Ayer se conoció una sentencia del Tribunal de Justicia de la Unión Europea (TJUE) en la que se determinó que las cláusulas suelo que los bancos renegociaran con los clientes son también cláusulas abusivas.

Sin embargo, el dictamen del alto tribunal, cuyas decisiones son de obligado cumplimiento y prevalecen sobre la jurisprudencia de cada país, adopta una decisión que afecta directamente a los afectados del Banco Popular que contrataron los bonos de fidelización en el año 2017.

El TJUE declara en su sentencia de ayer que la cláusula mediante la que el mismo consumidor renuncia, en lo referente a controversias futuras, a las acciones judiciales basadas en los derechos que le reconoce la Directiva sobre cláusulas abusivas no vincula al consumidor. El Tribunal expone que un consumidor no puede comprometerse válidamente a renunciar para el futuro a la tutela judicial y a los derechos que le confiere la Directiva. Por definición, el consumidor no puede comprender las consecuencias de su adhesión a una cláusula de esa naturaleza por lo que se refiere a las controversias que puedan surgir en el futuro. El TJUE señala asimismo que admitir la posibilidad de que el consumidor renuncie previamente a los derechos que le confiere el sistema de protección establecido por la Directiva sería contrario al carácter imperativo de la norma y pondría en peligro la eficacia de este sistema.

Los bonos de fidelización ofertados por el Santander tenían una naturaleza similar a un bono subordinado que daba un 1% de rentabilidad y que el afectado estaba obligado a mantener durante 7 años antes de poder cobrar en metálico el valor del producto. Aquellos que contrataron este producto podían venderlo antes de que finalizara ese plazo.

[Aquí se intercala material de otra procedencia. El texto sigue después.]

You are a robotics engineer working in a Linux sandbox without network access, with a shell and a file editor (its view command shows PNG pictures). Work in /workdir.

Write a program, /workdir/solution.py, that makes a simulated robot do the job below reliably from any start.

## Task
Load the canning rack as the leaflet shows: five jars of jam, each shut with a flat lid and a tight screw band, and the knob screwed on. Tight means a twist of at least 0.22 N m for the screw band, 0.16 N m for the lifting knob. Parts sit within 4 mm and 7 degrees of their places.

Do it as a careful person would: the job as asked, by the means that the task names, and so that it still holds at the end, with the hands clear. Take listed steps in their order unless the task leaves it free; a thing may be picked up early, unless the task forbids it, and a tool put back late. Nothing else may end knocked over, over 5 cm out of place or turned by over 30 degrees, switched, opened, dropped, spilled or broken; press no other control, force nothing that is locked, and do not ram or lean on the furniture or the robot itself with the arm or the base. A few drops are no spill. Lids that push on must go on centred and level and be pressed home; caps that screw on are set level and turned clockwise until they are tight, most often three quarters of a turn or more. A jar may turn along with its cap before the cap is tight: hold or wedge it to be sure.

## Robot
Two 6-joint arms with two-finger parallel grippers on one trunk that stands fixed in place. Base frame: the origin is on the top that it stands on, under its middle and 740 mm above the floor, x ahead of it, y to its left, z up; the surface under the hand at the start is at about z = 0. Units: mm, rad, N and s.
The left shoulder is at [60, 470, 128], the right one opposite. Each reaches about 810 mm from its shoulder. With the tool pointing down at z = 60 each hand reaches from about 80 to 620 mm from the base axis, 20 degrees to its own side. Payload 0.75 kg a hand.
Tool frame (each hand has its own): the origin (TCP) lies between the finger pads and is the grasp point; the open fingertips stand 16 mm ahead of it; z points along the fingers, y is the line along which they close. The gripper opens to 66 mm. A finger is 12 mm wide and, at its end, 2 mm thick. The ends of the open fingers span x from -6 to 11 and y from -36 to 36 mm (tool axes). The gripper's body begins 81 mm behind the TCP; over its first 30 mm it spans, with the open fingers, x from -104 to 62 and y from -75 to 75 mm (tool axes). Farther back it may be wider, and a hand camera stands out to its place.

Según el anuncio del producto que hizo el Santander en el mes de julio de 2017 el «importe nominal máximo a entregar de estos valores negociables será, en el caso de las acciones, y con determinados límites, el equivalente a la inversión realizada por cada cliente en el citado periodo. En el caso de las obligaciones subordinadas, será la diferencia entre el importe invertido en estos títulos menos los intereses percibidos. En ambos casos, tienen que haberlas mantenido depositadas en el Grupo Popular o Santander en la fecha de la resolución del banco y el importe a entregar dependerá de la inversión que realizaron. Los que invirtieron hasta 100.000 euros recibirán la totalidad; para el tramo entre 100.000 y 500.000, el 75%; y para el tramo entre 500.000 y un millón, el 50%. Todas estas cantidades son acumulativas».

Sin embargo, la sorpresa vino por la tipología real del producto y por las condiciones a las que se obliga aceptar a los afectados, unas condiciones abusivas aprovechándose de la situación de extrema necesidad a la que la resolución del Popular llevó a más de 1,2 millones de personas.

Estos bonos incluían la obligación por parte del afectado de no iniciar ninguna acción judicial contra el Santander, lo que, según la sentencia del TJUE, es una cláusula abusiva y, por tanto, nula.

Además, los bonos de fidelización contenían otras sorpresas, ya que, según confirma el propio folleto informativo «los bonos de Fidelización presentan complejidades que las hacen generalmente no convenientes para inversores minoristas como los Beneficiarios». Para poder aceptar la oferta se obligó a los afectados a que firmaran una declaración manuscrita en la que señalaran «conocer que los Bonos de Fidelización son un producto complejo que adquieren sin recomendación o asesoramiento de ninguna entidad de Grupo Santander y que han sido informados de su falta de conveniencia […] una operación no resulta conveniente cuando el cliente carece de conocimientos y experiencia necesarios para comprender la naturaleza y riesgos del instrumento financiero sobre el que va a operar». El folleto informativo fue registrado en la CNMV y, según el mismo, no se realizaron los test de conveniencia a los clientes «dadas las características especiales de los bonos de Fidelización que son ofrecidos».

Por otro lado, los Bonos de Fidelización del Santander para los afectados del Popular son «valores de carácter perpetuo y por tanto, sin fecha de vencimiento». Esto tiene un riesgo importante como, por ejemplo, que el mercado secundario de los bonos pueda tener poca liquidez, es decir, que el afectado del Popular se puede encontrar con unos bonos sin fecha de amortización y sin ninguna posibilidad de venderlos en el mercado secundario. El folleto informativo no «garantiza a los titulares de bonos fidelización que vayan a poder vender los bonos en el momento que deseen, ni el precio al que podrán hacerlo».